Living Frugally: Do-It-Yourself

Thinking back to my younger days, I remember many adults who insisted on doing certain things themselves instead of paying someone else to do it. I remember many conversations where a family member or friend explained to one of my parents that they had replaced a window, built their own shed, or even fixed the family vehicle transmission. At the time, I just thought it was how folks lived their lives…it was normal.

Somewhere along the line however, mending your own shoes instead of buying a new pair, or making your own laundry soap became almost completely unheard of. I strongly believe this has contributed to the decline of financial freedom in America. We have exchanged money-saving hard work for the luxury of convenience. However, we can return to the Do-It-Yourself (DIY) ways of the past in order to prosper today.

Here are some of my favorite DIY tips:Do It Yourself

Stop buying laundry soap. My wife discovered a recipe for laundry soap awhile back that yielded a big bucket of soap that was easily three times what we’d get if we bought a bottle of traditional laundry soap. Then she discovered an even simpler recipe which I’ll share with you. It’s really easy: one part Borax and one part Arm & Hammer Washing Soap. Use one tablespoon per load. That’s it. This recipe will outlast a bottle of store bought detergent three times over. I took a 16 oz. mason jar, filled it with half of each ingredient, and I’ve used it for over a month now, doing about three loads of laundry per week. I have just under 1/4 of the bottle left. That’s what I call savings!

Don’t buy food, Grow it. I read a blog a few weeks ago on GreenMoneyStream in which the author spoke of the family garden they’d planted. They enjoyed the taste of fresh fruits and veggies along with the convenience of not leaving home for the things they’d grown. Also, this family sold the excess fruits and veggies earning back almost all they had initially invested in creating the family garden. In today’s economic climate this was a very smart move. This family is not far from the point where their garden will be listed as a genuine asset because the income it generates will surpass the cost of upkeep.

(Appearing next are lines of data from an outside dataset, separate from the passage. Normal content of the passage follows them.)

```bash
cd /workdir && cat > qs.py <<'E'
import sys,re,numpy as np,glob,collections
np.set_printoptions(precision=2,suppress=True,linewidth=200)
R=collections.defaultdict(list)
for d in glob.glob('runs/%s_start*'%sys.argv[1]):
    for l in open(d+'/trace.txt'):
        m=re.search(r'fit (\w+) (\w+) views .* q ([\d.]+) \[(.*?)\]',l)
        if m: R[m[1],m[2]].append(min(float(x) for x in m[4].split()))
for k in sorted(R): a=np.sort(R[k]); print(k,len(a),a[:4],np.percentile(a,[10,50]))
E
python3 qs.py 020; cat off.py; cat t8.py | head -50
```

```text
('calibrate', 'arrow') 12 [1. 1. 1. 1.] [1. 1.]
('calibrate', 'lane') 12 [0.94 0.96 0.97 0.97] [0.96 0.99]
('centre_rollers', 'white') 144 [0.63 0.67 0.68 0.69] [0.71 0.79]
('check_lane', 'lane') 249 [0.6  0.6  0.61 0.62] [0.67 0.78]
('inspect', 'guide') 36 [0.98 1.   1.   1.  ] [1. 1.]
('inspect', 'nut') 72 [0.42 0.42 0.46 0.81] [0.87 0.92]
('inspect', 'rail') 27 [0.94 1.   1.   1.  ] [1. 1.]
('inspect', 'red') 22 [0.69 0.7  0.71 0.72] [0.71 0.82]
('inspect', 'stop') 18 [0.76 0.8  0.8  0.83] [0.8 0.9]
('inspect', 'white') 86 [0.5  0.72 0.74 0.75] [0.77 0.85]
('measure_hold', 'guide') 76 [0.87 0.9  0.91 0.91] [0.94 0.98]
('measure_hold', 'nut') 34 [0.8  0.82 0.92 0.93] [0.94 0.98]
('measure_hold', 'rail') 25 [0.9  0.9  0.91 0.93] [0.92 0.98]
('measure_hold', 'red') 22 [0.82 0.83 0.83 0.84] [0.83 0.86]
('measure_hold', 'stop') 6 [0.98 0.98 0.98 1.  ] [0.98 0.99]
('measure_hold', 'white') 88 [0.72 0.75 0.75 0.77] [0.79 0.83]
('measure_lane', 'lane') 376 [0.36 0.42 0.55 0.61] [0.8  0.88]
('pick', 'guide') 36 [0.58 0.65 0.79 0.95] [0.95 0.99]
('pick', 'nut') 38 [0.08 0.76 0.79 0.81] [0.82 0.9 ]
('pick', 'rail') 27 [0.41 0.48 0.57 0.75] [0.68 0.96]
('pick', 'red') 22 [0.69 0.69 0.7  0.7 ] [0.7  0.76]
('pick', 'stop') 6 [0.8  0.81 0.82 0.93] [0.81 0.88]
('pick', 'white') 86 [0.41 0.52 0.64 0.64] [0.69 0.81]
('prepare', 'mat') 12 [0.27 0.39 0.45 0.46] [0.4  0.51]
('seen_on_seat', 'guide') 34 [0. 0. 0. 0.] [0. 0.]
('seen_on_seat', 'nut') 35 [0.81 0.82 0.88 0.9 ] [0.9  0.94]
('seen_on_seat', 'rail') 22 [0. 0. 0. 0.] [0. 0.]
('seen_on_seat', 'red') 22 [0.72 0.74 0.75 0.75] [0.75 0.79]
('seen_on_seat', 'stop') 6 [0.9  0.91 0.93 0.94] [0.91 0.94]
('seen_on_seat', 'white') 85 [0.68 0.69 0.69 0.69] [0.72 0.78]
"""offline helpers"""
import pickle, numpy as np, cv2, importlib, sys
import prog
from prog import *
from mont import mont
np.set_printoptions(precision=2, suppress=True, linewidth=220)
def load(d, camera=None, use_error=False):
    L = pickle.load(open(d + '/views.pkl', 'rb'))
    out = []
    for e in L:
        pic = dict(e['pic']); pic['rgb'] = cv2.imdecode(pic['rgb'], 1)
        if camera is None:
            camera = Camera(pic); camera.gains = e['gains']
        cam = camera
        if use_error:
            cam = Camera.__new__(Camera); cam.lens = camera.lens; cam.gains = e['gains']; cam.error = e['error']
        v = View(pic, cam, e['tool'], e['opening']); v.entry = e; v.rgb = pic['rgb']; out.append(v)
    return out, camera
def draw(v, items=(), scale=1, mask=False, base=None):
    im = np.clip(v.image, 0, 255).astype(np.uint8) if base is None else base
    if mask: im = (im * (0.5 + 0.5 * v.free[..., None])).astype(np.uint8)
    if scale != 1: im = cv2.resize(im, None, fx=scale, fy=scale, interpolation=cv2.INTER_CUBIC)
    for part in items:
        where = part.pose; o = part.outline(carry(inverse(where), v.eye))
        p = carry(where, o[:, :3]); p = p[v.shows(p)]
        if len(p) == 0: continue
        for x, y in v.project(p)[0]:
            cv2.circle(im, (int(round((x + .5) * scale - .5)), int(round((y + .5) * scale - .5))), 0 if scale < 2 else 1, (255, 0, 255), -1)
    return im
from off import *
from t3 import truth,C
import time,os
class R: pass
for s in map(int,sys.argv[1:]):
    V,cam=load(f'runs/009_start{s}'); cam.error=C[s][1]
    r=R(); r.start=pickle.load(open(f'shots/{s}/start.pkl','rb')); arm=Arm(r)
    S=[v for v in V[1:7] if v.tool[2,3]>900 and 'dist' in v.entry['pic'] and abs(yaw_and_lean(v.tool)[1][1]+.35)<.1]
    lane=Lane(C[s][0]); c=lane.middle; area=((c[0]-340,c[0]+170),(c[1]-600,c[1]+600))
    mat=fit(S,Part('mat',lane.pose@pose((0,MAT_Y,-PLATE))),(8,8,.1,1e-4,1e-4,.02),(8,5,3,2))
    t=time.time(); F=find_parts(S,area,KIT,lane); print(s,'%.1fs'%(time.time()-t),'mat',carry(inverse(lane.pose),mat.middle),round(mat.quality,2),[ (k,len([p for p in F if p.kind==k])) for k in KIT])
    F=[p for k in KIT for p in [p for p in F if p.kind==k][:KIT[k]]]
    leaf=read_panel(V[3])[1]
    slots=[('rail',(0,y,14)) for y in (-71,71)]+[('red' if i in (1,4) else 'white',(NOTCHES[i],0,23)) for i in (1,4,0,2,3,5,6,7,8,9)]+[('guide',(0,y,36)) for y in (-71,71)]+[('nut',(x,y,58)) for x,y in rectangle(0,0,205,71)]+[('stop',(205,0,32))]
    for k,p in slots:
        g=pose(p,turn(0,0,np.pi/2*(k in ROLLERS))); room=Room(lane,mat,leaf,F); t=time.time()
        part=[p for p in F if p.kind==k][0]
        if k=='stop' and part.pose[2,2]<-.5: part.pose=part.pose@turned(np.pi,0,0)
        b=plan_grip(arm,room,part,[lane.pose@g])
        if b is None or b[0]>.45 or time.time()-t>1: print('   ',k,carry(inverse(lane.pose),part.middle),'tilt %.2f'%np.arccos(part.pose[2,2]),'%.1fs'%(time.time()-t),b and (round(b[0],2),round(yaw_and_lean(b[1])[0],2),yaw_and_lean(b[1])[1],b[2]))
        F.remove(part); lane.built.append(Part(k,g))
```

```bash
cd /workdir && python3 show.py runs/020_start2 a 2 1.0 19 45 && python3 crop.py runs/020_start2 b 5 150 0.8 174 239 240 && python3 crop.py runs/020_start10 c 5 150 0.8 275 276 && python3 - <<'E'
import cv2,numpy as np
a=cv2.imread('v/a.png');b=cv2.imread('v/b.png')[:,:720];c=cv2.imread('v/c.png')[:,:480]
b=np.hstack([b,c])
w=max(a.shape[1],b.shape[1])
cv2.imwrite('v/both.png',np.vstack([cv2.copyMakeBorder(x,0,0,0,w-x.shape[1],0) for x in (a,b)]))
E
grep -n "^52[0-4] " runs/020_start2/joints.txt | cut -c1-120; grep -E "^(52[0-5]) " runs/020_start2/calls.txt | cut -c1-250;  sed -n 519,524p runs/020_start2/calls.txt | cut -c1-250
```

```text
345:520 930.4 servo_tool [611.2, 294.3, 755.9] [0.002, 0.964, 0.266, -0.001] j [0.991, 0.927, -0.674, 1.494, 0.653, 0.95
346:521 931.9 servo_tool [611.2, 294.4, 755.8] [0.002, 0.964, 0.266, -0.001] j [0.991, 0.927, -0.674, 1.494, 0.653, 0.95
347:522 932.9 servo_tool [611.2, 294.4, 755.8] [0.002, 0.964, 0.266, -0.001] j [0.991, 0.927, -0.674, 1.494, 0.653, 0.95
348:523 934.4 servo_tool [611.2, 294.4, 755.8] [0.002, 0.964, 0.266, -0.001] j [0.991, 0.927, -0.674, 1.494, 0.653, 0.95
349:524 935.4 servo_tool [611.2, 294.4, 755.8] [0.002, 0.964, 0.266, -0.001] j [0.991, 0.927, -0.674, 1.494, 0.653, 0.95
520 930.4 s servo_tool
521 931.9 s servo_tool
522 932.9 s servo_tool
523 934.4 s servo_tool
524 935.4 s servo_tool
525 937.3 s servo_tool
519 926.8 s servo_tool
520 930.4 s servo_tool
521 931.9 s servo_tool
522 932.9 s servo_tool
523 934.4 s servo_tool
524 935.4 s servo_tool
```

Learn to Barter. On the island of St. Croix, where I was born, my dad planted a large garden on three sides of the half-acre we lived on. He was a welder and pipe-fitter at the time and my mother was great at crochet and embroidery. They both used their talents as well as their large, productive garden to barter for things they needed. One barter in particular I remember was my dad giving away about fifteen pounds of fruit in exchange for the iron shafts he wanted so that he could build a swing set for his five children. My mother taught crochet and embroidery classes at the private school I attended in exchange for a reduction in tuition cost. These barters and others allowed my parents to keep money in their savings account, where it continued earning interest, yet they were still able to acquire what they needed. I think it’s also important to note that my parents eventually built a big house, debt free, years later. How big? Five-bedroom, four and a half bath, library, living room, dining room, formal dining room, media center, two fire places, a patio for the master bedroom, exercise room, and foyer.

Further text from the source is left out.